Por outro lado, Antioquia destacou-se por ter um método hermenêutico mais literal e histórico. Naturalmente, os estudiosos bíblicos de Antioquia também reconheciam na alegoria uma maneira legítima de comunicar a verdade, mas procuraram não buscar significados espirituais, alegando que as histórias bíblicas não eram alegorias, a não ser quando havia um bom motivo para sê-lo. Um exemplo notável desse método hermenêutico é o grande estudioso cristão Teodoro de Mopsuéstia, o principal comentarista bíblico de Antioquia.

Teodoro escreveu muitos comentários sobre as Escrituras e sempre evitou a interpretação alegórica, exceto quando havia evidências claras no texto. Mesmo Cântico dos Cânticos (Cantares de Salomão), frequentemente tratado como alegoria do amor de Cristo pela igreja também por protestantes conservadores modernos, foi considerado por Teodoro como verdadeira poesia de amor. Reconheceu que muitas personagens e eventos no Antigo Testamento podiam ser interpretados pelos cristãos como tipos de Cristo e da igreja, mas partiu do princípio que a Bíblia claramente descreve eventos históricos.

Como se pode ver, as teologias de Alexandria e de Antioquia divergiam na própria raiz: interpretação. O método antioqueno, histórico-literal-gramatical, é o mais influente no cristianismo moderno e ocidental, ao passo que o método alexandrino, alegórico-espiritual, dominou boa parte do pensamento cristão primitivo e continuou influenciando na Idade Média, tanto no Oriente como no Ocidente.

As linhas de raciocínio diferentes no tocante às Escrituras e ao seu significado armaram o palco para o conflito cristológico. Alexandria enfatizava a divindade de Jesus como uma joia espiritual oculta por trás do véu de sua humanidade. O docetismo, negação da verdadeira humanidade de Cristo, espreitava por trás da teologia alexandrina e era um perigo.
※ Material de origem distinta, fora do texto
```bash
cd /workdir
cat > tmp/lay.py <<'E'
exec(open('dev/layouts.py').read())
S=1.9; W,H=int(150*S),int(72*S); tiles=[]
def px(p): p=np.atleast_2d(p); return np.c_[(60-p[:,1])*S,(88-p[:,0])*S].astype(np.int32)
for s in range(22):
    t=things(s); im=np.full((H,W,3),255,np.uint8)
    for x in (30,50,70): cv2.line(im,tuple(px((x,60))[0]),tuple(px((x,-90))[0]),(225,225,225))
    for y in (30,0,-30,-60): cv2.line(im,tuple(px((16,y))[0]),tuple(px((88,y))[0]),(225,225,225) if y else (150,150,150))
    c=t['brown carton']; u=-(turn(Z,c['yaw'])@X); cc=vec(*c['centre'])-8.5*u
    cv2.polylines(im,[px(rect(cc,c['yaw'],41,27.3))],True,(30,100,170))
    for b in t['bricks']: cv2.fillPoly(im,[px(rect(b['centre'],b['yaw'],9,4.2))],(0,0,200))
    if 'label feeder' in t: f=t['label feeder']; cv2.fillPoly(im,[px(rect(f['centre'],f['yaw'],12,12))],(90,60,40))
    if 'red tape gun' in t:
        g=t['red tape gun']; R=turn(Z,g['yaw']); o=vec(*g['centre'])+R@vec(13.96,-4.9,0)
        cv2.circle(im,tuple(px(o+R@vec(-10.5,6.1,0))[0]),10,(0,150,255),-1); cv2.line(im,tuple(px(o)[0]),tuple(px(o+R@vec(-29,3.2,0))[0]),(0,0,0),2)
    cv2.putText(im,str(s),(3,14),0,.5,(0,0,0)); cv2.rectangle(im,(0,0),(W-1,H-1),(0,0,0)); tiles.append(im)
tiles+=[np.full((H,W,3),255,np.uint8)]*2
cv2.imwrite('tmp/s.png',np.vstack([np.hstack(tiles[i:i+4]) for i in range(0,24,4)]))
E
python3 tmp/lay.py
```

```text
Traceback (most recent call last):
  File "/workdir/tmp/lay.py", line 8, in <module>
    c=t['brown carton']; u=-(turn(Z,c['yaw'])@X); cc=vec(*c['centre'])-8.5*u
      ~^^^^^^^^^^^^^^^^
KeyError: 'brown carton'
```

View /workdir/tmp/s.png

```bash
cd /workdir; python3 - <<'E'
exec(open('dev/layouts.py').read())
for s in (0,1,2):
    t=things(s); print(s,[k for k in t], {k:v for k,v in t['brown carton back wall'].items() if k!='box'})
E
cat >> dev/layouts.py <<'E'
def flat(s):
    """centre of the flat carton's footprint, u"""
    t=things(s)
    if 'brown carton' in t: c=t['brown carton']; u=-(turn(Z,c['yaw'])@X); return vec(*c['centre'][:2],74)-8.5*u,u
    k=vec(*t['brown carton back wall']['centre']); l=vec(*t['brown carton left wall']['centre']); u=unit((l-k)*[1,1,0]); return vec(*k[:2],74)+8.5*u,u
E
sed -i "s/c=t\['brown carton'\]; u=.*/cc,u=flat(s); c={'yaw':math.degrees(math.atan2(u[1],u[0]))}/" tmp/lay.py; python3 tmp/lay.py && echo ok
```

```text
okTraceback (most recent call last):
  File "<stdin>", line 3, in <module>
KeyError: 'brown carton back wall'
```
As dimensões físicas, históricas e relativas à criatura das Escrituras e da encarnação escandalizavam muitos alexandrinos, por isso, eles procuravam minimizá-las, sem as demonizar da maneira que os gnósticos tinham feito.

Os antioquenos enfrentaram seus perigos. Ficaram tão cativados pelas realidades históricas e literais das Escrituras e da pessoa de Jesus Cristo, que não conseguiram tratar com o devido respeito a divindade de ambas. Lógico que confessaram a inspiração divina das Escrituras e a divindade de Cristo. Mas minimizaram os aspectos espirituais e divinos desses mistérios, sem os negar.

“Porque está escrito que Abraão teve dois filhos, um da escrava, e outro da livre. Todavia, o que era da escrava nasceu segundo a carne, mas, o que era da livre, por promessa. O que se entende por alegoria; porque estas são as duas alianças; uma, do monte Sinai, gerando filhos para a servidão, que é Agar. Ora, esta Agar é Sinai, um monte da Arábia, que corresponde à Jerusalém que agora existe, pois é escrava com seus filhos. Mas a Jerusalém que é de cima é livre; a qual é mãe de todos nós” (Gl 4:22-26).

Que o Senhor nos abençoe e nos guarde.